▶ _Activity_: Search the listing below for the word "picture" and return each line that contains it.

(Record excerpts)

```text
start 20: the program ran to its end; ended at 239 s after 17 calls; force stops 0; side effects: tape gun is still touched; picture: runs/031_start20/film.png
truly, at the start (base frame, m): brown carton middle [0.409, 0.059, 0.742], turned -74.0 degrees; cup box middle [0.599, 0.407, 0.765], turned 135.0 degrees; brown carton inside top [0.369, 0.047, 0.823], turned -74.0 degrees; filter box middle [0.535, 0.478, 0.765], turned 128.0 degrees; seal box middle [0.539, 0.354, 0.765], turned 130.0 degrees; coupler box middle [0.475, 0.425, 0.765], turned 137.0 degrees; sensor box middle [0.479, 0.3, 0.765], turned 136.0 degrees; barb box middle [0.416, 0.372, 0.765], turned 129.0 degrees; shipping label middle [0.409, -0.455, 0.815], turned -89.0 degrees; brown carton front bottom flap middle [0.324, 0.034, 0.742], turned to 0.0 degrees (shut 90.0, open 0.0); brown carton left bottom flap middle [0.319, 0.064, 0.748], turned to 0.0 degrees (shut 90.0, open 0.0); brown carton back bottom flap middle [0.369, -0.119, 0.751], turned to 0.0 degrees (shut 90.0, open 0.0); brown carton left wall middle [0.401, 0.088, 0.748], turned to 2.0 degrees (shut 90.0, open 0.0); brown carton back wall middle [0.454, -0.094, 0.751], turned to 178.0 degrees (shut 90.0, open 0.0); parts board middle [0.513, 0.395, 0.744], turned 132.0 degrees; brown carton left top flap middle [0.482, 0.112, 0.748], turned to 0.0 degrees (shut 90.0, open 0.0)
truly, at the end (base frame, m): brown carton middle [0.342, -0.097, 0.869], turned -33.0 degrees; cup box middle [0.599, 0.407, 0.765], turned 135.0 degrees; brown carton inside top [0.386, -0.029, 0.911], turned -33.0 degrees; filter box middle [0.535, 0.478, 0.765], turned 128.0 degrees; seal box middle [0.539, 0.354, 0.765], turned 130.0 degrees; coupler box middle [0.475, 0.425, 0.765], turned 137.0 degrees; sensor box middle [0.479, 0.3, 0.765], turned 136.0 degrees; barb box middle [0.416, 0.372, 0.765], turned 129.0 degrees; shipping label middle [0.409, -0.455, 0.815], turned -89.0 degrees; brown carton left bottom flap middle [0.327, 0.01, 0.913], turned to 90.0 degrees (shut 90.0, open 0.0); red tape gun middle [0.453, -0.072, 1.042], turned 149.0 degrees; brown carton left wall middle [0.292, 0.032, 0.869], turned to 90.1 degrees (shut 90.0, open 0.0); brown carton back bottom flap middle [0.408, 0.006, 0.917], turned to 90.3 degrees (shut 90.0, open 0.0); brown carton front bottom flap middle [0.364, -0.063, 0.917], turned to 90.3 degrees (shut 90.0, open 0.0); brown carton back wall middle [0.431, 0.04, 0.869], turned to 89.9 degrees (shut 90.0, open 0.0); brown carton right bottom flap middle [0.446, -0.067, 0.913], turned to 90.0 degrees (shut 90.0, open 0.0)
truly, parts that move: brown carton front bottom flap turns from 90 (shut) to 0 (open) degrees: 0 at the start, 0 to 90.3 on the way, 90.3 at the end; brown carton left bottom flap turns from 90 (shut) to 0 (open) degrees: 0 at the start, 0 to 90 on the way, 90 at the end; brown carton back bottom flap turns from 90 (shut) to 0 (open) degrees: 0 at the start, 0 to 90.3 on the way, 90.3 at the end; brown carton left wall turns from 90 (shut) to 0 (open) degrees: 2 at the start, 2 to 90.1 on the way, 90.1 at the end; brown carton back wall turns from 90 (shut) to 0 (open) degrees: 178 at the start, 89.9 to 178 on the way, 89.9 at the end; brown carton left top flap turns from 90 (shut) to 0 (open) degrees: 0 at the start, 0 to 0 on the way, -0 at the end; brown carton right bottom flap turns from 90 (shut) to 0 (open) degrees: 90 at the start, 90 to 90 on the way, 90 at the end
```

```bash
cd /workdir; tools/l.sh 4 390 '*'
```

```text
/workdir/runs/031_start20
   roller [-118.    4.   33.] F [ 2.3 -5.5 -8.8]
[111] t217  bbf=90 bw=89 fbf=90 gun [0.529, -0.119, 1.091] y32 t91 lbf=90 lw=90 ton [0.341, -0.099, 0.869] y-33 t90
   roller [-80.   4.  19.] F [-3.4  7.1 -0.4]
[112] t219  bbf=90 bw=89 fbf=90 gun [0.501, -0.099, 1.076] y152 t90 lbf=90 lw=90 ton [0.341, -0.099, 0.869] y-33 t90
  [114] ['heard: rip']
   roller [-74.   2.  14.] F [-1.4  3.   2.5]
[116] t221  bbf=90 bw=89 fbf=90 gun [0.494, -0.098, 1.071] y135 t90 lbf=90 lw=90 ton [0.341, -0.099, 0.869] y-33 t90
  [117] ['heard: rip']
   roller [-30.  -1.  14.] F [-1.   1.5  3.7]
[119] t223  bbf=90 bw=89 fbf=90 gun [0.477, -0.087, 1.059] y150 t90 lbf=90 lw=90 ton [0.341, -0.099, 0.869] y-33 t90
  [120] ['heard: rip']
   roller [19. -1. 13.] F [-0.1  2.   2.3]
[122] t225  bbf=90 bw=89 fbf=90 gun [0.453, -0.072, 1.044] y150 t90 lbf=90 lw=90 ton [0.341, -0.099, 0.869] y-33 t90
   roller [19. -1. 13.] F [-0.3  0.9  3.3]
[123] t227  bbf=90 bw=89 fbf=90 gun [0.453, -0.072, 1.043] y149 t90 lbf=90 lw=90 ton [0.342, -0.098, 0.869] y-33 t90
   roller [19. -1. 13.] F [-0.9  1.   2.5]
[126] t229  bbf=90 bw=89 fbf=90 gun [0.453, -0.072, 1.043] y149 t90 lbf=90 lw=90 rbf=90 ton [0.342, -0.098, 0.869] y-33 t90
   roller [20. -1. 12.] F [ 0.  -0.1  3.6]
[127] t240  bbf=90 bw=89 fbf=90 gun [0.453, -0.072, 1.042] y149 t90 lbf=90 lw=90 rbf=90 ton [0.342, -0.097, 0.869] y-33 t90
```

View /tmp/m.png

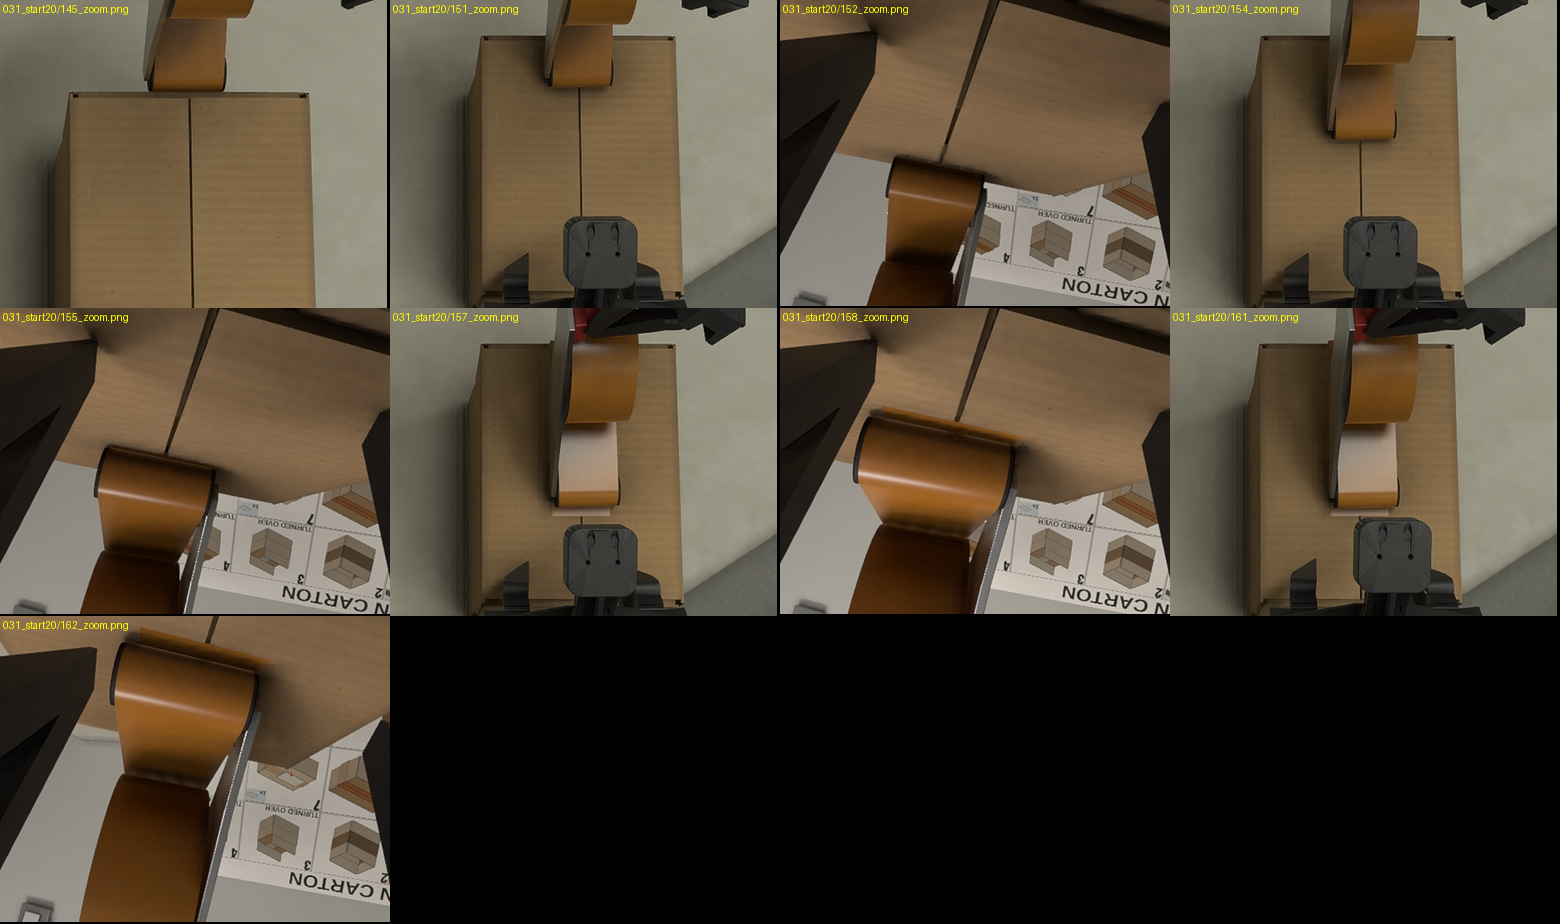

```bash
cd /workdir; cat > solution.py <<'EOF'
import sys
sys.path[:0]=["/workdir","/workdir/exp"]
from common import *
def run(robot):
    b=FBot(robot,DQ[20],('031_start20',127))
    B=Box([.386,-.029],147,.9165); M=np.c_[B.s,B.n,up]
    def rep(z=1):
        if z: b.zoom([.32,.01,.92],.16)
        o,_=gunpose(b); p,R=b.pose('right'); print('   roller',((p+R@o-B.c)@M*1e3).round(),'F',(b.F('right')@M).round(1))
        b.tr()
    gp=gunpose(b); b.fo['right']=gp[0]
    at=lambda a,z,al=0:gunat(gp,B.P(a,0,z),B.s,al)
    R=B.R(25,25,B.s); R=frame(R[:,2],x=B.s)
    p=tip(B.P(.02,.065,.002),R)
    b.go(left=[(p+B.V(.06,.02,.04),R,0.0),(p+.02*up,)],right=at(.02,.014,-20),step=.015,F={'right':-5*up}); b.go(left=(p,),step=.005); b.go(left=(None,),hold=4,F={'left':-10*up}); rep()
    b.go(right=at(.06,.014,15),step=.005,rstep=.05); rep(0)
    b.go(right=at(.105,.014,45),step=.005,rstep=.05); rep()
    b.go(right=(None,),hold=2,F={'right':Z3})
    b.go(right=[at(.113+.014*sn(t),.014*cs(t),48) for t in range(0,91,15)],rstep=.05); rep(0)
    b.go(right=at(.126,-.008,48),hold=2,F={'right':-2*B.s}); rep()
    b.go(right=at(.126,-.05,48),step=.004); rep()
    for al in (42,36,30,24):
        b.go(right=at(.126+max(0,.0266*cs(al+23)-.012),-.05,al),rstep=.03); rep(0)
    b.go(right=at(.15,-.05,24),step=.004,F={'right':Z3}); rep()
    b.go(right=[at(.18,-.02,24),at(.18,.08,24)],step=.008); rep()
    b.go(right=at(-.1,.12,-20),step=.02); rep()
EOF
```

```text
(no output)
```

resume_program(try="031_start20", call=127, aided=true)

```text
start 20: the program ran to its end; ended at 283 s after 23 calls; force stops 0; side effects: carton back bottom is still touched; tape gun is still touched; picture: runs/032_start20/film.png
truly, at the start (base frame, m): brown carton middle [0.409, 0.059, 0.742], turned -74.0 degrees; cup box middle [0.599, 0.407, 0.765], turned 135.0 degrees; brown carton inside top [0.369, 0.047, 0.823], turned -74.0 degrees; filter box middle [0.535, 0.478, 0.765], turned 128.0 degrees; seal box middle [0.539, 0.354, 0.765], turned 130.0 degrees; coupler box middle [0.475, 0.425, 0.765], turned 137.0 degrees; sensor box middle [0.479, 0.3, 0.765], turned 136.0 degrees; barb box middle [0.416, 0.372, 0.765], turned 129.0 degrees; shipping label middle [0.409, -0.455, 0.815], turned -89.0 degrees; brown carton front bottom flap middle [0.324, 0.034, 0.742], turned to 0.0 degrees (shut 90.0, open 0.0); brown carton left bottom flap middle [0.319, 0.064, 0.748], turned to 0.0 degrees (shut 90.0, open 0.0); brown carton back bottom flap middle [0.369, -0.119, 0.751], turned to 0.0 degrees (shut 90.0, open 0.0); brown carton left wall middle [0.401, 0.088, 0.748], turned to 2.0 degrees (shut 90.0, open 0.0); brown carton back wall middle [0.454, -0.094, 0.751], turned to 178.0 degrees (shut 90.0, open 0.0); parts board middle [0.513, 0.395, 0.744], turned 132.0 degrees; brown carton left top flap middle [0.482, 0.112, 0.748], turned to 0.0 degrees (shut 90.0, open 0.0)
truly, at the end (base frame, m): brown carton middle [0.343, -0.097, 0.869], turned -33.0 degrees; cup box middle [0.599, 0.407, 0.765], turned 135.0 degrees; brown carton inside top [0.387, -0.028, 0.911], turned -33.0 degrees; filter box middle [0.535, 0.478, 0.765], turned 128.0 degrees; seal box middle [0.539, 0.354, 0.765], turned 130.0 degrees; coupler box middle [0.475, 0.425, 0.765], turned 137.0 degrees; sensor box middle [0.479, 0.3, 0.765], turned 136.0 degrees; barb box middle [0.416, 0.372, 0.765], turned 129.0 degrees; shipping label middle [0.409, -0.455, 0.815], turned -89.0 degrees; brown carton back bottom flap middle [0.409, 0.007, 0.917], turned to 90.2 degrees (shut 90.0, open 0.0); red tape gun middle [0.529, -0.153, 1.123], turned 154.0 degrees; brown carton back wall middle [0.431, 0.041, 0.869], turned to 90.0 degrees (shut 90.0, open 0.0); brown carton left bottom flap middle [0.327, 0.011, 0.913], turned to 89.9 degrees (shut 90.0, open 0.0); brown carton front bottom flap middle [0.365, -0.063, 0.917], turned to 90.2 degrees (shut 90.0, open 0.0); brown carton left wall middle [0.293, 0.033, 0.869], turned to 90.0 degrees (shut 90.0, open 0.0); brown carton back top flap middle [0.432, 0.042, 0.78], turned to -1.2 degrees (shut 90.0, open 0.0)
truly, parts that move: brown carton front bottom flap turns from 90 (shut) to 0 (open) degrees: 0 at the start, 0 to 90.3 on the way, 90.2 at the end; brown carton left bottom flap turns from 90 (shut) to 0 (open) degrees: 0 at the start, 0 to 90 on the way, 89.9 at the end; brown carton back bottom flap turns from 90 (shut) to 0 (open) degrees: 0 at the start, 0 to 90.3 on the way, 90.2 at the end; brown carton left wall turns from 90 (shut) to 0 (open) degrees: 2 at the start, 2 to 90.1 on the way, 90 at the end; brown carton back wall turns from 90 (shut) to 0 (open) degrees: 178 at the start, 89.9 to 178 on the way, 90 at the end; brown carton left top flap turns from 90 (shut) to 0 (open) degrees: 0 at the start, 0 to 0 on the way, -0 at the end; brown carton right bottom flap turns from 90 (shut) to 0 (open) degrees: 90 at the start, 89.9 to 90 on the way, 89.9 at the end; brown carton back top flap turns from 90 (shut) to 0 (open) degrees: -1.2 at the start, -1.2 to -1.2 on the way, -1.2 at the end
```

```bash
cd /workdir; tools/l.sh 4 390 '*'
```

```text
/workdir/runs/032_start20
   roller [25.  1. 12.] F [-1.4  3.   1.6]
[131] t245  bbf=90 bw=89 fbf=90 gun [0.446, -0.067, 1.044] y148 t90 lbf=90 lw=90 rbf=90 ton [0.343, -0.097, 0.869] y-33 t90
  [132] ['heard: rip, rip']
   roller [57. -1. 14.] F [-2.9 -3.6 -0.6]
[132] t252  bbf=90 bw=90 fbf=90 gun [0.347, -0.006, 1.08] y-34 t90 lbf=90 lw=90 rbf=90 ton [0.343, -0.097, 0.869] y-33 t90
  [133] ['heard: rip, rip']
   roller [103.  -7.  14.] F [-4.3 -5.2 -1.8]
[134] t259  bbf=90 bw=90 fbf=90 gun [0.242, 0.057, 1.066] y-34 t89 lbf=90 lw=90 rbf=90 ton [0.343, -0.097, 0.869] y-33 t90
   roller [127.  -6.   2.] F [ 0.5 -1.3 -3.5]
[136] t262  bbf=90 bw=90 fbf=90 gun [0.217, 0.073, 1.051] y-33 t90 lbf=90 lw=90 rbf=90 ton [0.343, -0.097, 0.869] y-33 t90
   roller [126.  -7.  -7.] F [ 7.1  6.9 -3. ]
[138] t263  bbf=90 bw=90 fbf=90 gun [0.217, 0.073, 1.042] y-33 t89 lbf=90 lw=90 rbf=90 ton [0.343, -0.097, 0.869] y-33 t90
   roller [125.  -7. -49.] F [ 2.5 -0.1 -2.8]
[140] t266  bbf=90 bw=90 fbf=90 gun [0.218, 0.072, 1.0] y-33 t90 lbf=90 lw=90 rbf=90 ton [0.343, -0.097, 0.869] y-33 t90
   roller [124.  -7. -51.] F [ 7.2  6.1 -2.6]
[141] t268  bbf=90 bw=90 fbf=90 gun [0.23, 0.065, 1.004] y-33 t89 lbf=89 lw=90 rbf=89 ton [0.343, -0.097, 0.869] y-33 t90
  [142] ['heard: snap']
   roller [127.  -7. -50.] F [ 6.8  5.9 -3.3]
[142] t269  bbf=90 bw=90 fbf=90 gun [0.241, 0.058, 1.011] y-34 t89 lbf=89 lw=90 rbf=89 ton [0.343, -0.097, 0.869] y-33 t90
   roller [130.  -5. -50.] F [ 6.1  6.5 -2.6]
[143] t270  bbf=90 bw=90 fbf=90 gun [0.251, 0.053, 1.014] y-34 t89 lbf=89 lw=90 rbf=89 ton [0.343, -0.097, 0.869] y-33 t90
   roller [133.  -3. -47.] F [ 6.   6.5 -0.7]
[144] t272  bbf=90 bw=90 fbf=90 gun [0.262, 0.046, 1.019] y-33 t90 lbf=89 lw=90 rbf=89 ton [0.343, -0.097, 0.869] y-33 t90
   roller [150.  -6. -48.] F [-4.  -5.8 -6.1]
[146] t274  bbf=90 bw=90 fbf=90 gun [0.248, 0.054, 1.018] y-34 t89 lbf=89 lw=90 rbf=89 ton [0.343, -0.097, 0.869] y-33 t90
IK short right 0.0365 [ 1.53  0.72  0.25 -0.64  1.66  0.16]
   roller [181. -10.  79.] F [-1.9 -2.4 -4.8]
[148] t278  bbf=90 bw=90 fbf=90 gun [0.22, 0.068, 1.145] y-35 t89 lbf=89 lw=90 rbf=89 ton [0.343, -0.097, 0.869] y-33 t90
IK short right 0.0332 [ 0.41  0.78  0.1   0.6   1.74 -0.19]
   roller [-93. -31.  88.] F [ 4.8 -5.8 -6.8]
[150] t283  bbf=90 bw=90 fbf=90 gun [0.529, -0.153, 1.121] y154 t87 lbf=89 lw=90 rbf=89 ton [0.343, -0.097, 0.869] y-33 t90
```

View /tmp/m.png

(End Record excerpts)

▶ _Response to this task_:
start 20: the program ran to its end; ended at 239 s after 17 calls; force stops 0; side effects: tape gun is still touched; picture: runs/031_start20/film.png
start 20: the program ran to its end; ended at 283 s after 23 calls; force stops 0; side effects: carton back bottom is still touched; tape gun is still touched; picture: runs/032_start20/film.png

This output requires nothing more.